By Emily Passmore, Media Management, ’22
A few years ago, the lingerie retailer, Victoria’s Secret, launched the “Perfect Body” campaign. This campaign centered around Victoria’s Secret’s new “body bra” designed to perfectly fit every body type. One advertisement used in this campaign featured several tall, thin models wearing the new lingerie with the words “The Perfect ‘Body’” displayed overtop of the image.
The imagery in this advertisement alone is extremely powerful and influential. Like those in countless other advertisements in similar industries, the models in this image are all tall, thin, and toned. These women, and their bodies, are objectified, portrayed as beautiful and desirable, and esteemed as an ideal. As if the imagery in this advertisement wasn’t impactful enough, the words “The Perfect ‘Body’” included in this advertisement only serve to reinforce what consumers have already been led to believe is true. That is, the perfect body is a thin body.
Therefore, while on the surface, this advertisement may simply appear to be selling Victoria’s Secret’s new lingerie line, this advertisement is actually selling an impossible beauty standard. The lack of body diversity and representation in this advertisement aligns with hegemonic beauty beliefs and helps establish an impossible standard of beauty. In an industry that profits off consumers’ insecurities, Victoria’s Secret ultimately benefits from this, as consumers, unsatisfied with themselves, buy this lingerie in hopes of somehow achieving this impossible beauty standard.
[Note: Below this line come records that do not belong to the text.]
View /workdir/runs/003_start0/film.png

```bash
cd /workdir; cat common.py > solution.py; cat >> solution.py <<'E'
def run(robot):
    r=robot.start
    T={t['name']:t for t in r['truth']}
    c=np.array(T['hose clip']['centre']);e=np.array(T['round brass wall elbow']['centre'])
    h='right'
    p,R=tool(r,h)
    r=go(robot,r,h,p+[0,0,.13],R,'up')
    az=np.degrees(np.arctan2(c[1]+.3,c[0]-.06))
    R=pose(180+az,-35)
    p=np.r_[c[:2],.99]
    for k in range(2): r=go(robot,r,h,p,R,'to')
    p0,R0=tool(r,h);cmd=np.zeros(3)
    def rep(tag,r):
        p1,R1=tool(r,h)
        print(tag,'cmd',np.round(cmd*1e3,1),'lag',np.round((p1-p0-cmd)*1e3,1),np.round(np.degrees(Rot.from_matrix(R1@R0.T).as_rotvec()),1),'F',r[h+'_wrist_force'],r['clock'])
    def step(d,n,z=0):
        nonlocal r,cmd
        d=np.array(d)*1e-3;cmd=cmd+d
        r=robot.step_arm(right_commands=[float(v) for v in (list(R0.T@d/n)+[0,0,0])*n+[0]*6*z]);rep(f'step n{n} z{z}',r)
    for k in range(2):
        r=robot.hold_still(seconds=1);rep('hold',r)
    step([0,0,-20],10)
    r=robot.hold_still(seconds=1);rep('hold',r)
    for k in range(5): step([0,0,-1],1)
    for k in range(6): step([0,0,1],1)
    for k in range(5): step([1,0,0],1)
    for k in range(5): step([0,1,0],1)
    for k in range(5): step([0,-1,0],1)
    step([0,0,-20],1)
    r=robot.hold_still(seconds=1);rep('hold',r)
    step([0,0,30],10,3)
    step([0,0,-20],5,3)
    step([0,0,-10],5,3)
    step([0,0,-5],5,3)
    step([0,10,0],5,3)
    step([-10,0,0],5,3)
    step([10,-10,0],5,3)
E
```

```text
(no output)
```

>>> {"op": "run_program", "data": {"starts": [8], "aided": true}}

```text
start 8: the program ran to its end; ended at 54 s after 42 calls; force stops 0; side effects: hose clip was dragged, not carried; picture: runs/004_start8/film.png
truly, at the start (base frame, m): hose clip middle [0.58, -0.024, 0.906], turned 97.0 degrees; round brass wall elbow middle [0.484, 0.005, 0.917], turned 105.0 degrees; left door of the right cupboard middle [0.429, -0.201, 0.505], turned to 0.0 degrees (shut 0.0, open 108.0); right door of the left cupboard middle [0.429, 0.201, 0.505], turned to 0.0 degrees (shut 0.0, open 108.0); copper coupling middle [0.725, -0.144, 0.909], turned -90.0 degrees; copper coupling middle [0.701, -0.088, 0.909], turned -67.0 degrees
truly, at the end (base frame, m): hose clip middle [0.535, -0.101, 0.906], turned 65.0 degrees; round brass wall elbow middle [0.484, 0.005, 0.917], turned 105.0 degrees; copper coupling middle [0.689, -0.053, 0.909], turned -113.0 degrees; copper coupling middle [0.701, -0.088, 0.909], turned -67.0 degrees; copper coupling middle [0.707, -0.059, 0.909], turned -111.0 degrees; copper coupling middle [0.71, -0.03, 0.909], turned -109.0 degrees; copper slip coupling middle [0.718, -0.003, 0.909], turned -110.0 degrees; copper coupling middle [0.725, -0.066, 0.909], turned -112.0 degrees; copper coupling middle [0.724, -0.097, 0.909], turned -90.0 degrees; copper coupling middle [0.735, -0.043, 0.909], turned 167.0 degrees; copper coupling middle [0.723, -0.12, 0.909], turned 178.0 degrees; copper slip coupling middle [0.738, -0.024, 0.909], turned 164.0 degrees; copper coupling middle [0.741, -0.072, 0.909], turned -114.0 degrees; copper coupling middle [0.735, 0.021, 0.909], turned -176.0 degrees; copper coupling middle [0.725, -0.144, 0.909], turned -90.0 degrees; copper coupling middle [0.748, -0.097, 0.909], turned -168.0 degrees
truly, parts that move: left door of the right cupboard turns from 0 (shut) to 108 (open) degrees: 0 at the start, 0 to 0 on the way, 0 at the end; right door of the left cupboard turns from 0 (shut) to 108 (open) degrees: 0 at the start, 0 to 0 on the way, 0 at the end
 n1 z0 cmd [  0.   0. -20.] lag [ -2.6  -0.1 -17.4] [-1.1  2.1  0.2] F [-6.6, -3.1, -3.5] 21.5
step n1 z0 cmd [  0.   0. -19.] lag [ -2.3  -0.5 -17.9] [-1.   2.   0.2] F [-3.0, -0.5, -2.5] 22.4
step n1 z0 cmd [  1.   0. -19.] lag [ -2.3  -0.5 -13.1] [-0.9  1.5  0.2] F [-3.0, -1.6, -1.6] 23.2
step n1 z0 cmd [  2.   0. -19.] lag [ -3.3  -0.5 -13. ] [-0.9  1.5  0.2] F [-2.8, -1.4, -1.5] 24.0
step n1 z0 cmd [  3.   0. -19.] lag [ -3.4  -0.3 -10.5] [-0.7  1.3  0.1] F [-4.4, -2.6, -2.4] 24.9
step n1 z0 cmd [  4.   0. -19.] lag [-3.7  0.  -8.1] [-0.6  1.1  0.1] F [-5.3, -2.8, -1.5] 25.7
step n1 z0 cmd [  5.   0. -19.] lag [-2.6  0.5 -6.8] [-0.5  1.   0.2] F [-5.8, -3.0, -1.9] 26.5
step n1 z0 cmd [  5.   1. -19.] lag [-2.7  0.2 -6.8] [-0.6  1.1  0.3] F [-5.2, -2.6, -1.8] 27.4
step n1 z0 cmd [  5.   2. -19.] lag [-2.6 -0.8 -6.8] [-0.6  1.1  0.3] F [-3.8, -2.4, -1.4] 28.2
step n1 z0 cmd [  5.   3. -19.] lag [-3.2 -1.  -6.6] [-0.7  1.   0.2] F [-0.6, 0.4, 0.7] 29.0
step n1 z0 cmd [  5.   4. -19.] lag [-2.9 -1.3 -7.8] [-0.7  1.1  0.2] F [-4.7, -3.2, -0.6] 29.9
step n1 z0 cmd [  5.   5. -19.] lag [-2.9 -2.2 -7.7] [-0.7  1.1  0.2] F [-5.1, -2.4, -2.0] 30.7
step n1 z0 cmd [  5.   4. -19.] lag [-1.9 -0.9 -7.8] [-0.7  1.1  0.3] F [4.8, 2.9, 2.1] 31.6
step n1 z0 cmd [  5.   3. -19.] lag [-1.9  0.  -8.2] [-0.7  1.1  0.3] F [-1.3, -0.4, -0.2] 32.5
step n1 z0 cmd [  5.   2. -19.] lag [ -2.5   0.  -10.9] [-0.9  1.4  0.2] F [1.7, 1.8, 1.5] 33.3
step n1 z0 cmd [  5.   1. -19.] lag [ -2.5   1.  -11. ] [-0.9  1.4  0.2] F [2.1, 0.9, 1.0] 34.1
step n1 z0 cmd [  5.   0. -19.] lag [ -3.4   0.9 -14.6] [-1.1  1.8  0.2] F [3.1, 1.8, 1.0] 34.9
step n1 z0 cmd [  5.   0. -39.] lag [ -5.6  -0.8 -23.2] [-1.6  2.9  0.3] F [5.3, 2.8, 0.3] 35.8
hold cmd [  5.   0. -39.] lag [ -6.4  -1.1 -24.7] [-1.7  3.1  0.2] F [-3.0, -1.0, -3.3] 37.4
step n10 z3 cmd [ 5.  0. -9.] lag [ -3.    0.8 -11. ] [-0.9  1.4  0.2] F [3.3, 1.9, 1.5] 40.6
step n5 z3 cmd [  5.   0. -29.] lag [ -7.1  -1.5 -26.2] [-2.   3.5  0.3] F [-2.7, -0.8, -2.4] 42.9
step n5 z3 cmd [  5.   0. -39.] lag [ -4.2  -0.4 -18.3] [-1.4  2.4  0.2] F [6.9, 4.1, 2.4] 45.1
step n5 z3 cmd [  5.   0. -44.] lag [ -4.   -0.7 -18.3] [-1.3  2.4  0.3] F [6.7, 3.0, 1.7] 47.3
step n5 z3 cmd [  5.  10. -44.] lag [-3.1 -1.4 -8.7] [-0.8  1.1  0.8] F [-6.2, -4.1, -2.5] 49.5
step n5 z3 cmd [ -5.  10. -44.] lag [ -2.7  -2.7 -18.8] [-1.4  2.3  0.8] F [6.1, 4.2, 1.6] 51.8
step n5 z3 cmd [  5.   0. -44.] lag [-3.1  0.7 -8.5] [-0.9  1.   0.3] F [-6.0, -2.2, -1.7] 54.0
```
While countless other advertisements also influence viewers in similar ways, they usually appear to do so in more subtle, subconscious ways. This advertisement, however, boldly declares a tall, slender body to be the “perfect body”. Whether or not Victoria’s Secret set out to do this, or whether they were simply trying to make a pun about their line of lingerie referred to as “body bras”, Victoria’s Secret is shaping the minds of women and girls in potentially harmful ways.
One of the largest ways in which this Victoria’s Secret advertisement has the potential to influence women and girls is by altering their perceptions and beliefs regarding beauty standards. Due to the lack of body diversity in their advertisements, certain body types are revered above others and pronounced the ideal or “perfect body”. Women are then left to compare their bodies to this ideal and made to feel less for being anything other than “perfect”. This practice can greatly contribute to negative self-esteem and body image, as well as other dangerous beliefs and behaviors.
This advertisement ultimately speaks volumes about today’s society, where toxic body image is pervasive and where women are often objectified, and their worth determined by their bodies. Women are led to believe, whether deliberately or subconsciously, that their worth can be measured by something as insignificant as the numbers on a scale. This can result in pressure on women to reach an impossible beauty standard, to be “perfect” and therefore, thin.
Victoria’s Secret ultimately received enormous backlash for this campaign and quickly changed the campaign’s slogan to “A Body For Every Body”. However, the image remains the same. For better or worse, this imagery in Victoria’s Secret’s advertisements continues to shape societal expectations and beauty standards for women.